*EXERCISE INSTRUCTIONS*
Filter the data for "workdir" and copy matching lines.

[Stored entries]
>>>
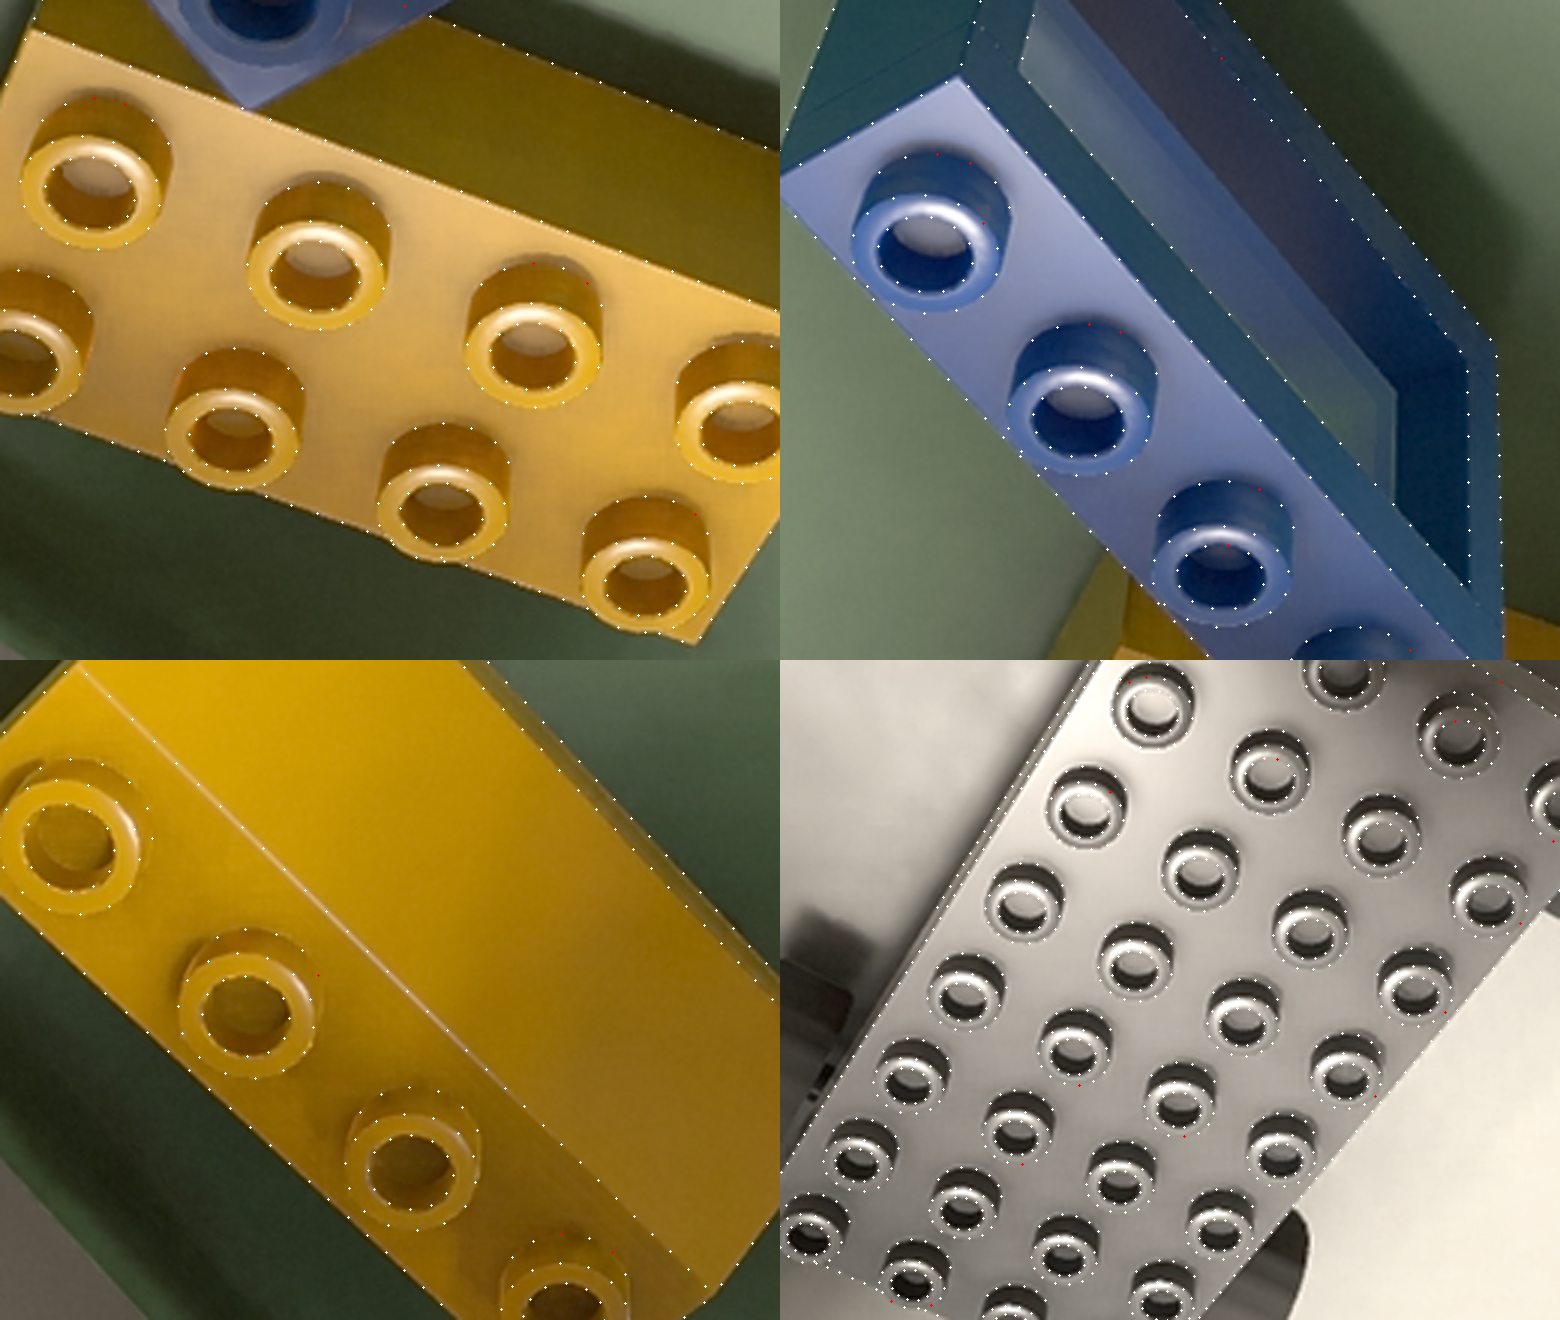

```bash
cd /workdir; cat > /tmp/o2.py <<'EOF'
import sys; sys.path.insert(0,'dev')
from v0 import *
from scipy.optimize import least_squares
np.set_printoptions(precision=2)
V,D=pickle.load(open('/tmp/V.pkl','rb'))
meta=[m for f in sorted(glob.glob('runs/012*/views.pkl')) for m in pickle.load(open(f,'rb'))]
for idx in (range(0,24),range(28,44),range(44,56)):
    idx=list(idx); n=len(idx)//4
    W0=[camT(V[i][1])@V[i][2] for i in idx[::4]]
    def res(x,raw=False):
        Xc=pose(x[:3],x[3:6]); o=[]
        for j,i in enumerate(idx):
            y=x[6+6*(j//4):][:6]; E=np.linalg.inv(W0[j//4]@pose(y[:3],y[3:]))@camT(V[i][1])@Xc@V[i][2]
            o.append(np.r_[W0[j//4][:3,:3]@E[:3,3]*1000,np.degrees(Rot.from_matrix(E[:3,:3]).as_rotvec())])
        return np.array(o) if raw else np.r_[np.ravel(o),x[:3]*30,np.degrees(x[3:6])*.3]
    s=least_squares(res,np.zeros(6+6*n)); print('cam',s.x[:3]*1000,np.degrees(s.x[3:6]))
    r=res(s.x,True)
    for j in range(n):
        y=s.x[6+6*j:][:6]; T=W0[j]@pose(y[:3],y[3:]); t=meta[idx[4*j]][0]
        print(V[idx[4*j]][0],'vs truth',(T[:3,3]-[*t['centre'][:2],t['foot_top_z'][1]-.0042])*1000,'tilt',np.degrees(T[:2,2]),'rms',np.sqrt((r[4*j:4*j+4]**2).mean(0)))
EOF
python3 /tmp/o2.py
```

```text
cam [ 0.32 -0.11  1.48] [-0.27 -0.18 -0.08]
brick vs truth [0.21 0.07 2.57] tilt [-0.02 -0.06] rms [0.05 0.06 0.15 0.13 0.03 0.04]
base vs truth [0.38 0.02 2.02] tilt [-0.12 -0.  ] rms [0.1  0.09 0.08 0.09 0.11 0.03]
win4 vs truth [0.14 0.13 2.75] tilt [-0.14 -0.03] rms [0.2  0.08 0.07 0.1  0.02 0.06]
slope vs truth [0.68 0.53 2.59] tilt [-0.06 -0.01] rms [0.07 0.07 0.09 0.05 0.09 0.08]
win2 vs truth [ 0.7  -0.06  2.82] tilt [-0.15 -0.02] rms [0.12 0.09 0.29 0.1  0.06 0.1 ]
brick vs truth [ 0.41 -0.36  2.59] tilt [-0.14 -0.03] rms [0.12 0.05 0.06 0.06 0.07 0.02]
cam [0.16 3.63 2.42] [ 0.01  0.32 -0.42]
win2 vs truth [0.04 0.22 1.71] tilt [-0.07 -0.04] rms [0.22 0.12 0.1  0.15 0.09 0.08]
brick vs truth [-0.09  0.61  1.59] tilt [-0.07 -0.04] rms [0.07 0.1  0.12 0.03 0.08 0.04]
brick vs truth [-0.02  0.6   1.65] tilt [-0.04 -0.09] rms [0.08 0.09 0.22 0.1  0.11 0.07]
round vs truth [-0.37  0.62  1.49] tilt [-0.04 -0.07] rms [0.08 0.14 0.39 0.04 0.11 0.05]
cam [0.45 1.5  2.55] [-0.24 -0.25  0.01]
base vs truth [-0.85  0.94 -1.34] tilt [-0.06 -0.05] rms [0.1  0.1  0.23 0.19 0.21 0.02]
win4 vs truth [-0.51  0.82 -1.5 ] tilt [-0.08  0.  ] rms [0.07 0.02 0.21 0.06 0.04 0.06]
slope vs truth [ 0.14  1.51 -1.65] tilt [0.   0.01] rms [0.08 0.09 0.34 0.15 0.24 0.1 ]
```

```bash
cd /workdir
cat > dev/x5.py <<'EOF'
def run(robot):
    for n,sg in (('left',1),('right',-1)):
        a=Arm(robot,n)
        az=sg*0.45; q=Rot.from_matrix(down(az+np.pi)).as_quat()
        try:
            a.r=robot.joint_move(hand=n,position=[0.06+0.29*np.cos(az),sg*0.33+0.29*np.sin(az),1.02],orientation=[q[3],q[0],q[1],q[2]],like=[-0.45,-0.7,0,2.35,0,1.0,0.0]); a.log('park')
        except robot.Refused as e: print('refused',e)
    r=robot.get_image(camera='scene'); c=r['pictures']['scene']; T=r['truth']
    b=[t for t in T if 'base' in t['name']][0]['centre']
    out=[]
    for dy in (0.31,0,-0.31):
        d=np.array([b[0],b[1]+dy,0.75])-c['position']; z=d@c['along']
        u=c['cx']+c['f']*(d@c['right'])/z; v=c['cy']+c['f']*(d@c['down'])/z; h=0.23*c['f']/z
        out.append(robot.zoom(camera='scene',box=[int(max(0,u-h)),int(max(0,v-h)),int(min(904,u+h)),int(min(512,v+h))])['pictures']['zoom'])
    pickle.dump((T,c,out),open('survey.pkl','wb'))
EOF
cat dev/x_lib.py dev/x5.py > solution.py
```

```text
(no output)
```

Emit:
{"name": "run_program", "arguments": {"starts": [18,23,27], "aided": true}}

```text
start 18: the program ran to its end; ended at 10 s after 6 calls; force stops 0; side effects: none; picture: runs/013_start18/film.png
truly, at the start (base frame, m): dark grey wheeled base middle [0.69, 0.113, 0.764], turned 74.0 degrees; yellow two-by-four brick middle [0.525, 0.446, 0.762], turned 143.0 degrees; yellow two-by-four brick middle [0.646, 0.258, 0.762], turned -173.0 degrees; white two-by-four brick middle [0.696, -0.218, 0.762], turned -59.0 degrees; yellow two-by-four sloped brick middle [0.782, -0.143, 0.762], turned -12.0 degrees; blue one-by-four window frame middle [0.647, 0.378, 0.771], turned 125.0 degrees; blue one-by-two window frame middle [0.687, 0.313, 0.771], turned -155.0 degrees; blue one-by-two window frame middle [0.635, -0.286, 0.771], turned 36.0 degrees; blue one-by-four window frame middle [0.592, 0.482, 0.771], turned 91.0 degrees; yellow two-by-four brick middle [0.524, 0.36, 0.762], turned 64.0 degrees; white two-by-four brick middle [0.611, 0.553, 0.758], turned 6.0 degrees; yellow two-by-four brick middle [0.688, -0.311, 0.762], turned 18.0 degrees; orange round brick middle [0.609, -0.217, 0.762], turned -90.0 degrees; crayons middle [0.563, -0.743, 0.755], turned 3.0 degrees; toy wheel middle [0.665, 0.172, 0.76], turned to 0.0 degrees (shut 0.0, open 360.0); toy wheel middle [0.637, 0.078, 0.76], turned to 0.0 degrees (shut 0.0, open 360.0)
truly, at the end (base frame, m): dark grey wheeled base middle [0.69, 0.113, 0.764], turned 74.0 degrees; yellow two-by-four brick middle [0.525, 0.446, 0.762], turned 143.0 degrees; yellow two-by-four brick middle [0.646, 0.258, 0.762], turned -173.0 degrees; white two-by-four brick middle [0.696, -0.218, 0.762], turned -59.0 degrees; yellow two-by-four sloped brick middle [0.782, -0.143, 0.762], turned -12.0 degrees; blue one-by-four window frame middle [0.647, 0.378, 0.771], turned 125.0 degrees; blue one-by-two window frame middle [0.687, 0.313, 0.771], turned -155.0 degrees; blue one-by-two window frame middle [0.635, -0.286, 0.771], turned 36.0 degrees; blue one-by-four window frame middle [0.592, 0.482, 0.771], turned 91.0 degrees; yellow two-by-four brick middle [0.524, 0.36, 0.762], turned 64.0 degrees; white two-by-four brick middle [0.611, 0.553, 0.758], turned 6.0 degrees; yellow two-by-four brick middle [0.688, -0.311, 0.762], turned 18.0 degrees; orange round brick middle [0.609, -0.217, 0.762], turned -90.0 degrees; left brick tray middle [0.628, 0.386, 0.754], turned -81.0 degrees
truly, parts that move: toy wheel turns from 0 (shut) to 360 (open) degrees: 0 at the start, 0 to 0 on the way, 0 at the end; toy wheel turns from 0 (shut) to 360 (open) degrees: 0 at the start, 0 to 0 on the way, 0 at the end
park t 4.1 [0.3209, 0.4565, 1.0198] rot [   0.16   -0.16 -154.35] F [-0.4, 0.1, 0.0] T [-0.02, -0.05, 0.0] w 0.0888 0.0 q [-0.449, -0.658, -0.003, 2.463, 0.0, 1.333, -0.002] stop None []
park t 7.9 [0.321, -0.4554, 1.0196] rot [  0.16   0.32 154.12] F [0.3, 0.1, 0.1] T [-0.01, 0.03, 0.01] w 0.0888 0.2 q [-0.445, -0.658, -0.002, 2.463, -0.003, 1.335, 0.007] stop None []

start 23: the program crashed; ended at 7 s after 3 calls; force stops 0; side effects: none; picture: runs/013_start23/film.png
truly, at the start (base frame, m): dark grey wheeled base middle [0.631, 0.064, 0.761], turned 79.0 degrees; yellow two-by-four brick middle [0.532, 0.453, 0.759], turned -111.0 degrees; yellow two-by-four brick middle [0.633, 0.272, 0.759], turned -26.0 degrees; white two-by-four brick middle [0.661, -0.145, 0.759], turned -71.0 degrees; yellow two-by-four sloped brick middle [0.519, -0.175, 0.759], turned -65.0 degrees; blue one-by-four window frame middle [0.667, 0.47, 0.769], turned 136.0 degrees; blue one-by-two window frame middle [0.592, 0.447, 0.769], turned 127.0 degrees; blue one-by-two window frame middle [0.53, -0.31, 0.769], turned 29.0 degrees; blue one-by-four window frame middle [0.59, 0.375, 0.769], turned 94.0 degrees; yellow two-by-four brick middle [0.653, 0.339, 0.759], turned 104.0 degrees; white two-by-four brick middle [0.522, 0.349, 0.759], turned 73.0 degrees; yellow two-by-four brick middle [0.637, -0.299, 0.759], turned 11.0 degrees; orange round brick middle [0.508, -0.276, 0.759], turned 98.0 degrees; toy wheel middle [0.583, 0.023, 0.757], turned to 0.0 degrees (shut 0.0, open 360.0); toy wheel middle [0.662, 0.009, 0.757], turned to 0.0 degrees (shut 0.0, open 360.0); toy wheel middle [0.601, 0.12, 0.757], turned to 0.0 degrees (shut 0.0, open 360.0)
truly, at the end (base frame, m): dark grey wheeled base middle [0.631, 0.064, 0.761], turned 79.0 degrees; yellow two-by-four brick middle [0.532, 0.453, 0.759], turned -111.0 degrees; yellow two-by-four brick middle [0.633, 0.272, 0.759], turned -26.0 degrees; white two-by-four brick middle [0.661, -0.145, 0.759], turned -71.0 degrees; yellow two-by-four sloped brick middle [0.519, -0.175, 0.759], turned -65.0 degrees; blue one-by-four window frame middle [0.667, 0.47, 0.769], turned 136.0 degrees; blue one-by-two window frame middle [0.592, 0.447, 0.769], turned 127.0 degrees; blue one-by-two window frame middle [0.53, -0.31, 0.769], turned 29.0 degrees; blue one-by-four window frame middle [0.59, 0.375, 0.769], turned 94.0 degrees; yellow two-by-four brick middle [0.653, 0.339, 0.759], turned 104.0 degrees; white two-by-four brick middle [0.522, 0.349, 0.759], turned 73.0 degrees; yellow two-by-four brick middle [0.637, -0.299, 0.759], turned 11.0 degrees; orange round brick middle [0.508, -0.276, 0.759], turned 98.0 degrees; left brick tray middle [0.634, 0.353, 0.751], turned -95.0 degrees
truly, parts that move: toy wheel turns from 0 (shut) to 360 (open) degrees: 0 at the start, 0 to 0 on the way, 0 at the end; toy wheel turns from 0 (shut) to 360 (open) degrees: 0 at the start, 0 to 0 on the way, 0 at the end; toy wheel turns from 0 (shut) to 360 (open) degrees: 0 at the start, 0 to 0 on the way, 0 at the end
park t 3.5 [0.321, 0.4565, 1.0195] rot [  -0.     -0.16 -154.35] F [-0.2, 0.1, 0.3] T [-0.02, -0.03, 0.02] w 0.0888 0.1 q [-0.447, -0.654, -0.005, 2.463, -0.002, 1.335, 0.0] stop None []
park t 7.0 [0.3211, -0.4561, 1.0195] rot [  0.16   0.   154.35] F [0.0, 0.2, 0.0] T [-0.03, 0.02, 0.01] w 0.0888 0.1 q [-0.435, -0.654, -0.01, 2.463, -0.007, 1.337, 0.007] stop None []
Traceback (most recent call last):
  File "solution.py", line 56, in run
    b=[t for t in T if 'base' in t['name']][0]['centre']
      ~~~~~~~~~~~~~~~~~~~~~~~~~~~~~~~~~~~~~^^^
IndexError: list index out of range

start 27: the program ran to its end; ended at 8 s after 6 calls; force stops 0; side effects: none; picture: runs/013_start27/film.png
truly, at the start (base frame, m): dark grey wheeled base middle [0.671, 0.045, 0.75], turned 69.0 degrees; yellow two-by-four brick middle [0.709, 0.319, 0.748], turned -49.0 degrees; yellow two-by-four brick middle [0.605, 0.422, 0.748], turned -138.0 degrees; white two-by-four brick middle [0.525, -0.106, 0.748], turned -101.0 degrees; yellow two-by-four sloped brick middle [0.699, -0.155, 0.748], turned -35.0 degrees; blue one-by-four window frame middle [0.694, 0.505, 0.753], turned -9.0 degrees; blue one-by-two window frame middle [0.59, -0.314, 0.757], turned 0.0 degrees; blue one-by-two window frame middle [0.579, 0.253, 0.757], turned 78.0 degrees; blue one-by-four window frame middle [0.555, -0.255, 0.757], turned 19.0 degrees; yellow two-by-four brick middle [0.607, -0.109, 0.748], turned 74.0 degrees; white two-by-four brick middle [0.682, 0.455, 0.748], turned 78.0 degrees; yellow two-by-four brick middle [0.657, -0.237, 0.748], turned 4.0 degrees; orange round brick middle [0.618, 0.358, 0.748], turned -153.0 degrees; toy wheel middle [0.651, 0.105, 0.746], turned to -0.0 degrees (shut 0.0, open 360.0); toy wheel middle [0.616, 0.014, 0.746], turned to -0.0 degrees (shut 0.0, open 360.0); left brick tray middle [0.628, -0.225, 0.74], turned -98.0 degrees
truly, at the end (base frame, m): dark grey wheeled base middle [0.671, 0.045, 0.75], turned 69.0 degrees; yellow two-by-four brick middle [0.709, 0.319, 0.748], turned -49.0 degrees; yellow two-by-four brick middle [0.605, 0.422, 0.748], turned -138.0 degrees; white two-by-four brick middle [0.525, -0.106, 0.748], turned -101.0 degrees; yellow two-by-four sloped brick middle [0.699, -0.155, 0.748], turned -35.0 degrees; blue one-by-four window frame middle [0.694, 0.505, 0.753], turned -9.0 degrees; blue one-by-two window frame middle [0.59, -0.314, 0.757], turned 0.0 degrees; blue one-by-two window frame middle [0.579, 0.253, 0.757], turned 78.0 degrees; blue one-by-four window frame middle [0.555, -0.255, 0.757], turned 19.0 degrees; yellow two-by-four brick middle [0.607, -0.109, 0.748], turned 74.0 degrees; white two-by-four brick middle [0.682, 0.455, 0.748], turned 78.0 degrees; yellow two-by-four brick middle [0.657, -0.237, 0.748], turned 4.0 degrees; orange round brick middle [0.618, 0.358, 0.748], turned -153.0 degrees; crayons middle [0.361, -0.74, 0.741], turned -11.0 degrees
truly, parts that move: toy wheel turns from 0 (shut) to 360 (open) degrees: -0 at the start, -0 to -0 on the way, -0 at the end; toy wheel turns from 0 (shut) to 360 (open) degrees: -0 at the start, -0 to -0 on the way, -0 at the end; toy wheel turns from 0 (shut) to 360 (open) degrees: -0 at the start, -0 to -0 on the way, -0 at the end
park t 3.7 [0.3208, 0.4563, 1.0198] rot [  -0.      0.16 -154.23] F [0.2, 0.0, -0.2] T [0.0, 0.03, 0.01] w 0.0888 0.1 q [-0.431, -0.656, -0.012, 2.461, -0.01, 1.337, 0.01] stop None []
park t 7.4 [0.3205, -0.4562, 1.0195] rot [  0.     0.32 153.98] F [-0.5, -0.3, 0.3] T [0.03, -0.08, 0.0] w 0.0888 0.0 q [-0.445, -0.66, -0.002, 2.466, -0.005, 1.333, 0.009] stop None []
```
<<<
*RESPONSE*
cd /workdir; cat > /tmp/o2.py <<'EOF'
cd /workdir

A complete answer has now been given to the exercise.